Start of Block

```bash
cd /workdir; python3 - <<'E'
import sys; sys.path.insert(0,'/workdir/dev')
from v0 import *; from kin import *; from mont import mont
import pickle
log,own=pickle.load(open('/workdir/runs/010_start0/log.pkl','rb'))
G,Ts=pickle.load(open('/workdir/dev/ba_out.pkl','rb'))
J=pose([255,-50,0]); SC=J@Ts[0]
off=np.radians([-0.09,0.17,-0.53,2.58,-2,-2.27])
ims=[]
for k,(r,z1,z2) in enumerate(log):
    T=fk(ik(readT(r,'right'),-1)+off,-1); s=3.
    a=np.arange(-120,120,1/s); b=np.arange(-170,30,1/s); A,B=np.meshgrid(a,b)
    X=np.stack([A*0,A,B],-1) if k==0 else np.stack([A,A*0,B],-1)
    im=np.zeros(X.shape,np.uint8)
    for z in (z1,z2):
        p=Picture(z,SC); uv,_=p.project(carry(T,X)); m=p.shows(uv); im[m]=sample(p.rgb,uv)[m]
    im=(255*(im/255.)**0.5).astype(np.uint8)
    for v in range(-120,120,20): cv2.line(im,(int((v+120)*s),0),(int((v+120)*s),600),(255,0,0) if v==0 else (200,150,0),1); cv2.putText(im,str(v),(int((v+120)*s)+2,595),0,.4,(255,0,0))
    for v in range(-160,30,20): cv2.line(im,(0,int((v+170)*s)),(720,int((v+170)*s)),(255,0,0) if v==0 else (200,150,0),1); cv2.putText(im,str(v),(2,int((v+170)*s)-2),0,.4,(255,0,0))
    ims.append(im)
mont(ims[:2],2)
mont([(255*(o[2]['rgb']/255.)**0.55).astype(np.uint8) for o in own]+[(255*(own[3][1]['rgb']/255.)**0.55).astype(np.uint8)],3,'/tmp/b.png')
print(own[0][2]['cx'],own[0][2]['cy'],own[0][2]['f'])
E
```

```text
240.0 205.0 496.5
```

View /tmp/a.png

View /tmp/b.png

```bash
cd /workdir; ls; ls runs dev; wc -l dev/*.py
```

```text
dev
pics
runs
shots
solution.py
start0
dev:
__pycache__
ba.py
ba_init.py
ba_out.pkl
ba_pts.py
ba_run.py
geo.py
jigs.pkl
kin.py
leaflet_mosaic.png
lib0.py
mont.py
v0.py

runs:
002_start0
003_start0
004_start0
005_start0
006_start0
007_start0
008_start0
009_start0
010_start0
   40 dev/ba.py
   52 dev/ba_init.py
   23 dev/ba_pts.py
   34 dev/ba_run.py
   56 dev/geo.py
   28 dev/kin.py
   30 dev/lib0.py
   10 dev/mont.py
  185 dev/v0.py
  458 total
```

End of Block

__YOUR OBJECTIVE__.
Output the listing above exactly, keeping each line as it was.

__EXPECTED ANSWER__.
```bash
cd /workdir; python3 - <<'E'
import sys; sys.path.insert(0,'/workdir/dev')
from v0 import *; from kin import *; from mont import mont
import pickle
log,own=pickle.load(open('/workdir/runs/010_start0/log.pkl','rb'))
G,Ts=pickle.load(open('/workdir/dev/ba_out.pkl','rb'))
J=pose([255,-50,0]); SC=J@Ts[0]
off=np.radians([-0.09,0.17,-0.53,2.58,-2,-2.27])
ims=[]
for k,(r,z1,z2) in enumerate(log):
    T=fk(ik(readT(r,'right'),-1)+off,-1); s=3.
    a=np.arange(-120,120,1/s); b=np.arange(-170,30,1/s); A,B=np.meshgrid(a,b)
    X=np.stack([A*0,A,B],-1) if k==0 else np.stack([A,A*0,B],-1)
    im=np.zeros(X.shape,np.uint8)
    for z in (z1,z2):
        p=Picture(z,SC); uv,_=p.project(carry(T,X)); m=p.shows(uv); im[m]=sample(p.rgb,uv)[m]
    im=(255*(im/255.)**0.5).astype(np.uint8)
    for v in range(-120,120,20): cv2.line(im,(int((v+120)*s),0),(int((v+120)*s),600),(255,0,0) if v==0 else (200,150,0),1); cv2.putText(im,str(v),(int((v+120)*s)+2,595),0,.4,(255,0,0))
    for v in range(-160,30,20): cv2.line(im,(0,int((v+170)*s)),(720,int((v+170)*s)),(255,0,0) if v==0 else (200,150,0),1); cv2.putText(im,str(v),(2,int((v+170)*s)-2),0,.4,(255,0,0))
    ims.append(im)
mont(ims[:2],2)
mont([(255*(o[2]['rgb']/255.)**0.55).astype(np.uint8) for o in own]+[(255*(own[3][1]['rgb']/255.)**0.55).astype(np.uint8)],3,'/tmp/b.png')
print(own[0][2]['cx'],own[0][2]['cy'],own[0][2]['f'])
E
```

```text
240.0 205.0 496.5
```

View /tmp/a.png

View /tmp/b.png

```bash
cd /workdir; ls; ls runs dev; wc -l dev/*.py
```

```text
dev
pics
runs
shots
solution.py
start0
dev:
__pycache__
ba.py
ba_init.py
ba_out.pkl
ba_pts.py
ba_run.py
geo.py
jigs.pkl
kin.py
leaflet_mosaic.png
lib0.py
mont.py
v0.py

runs:
002_start0
003_start0
004_start0
005_start0
006_start0
007_start0
008_start0
009_start0
010_start0
   40 dev/ba.py
   52 dev/ba_init.py
   23 dev/ba_pts.py
   34 dev/ba_run.py
   56 dev/geo.py
   28 dev/kin.py
   30 dev/lib0.py
   10 dev/mont.py
  185 dev/v0.py
  458 total
```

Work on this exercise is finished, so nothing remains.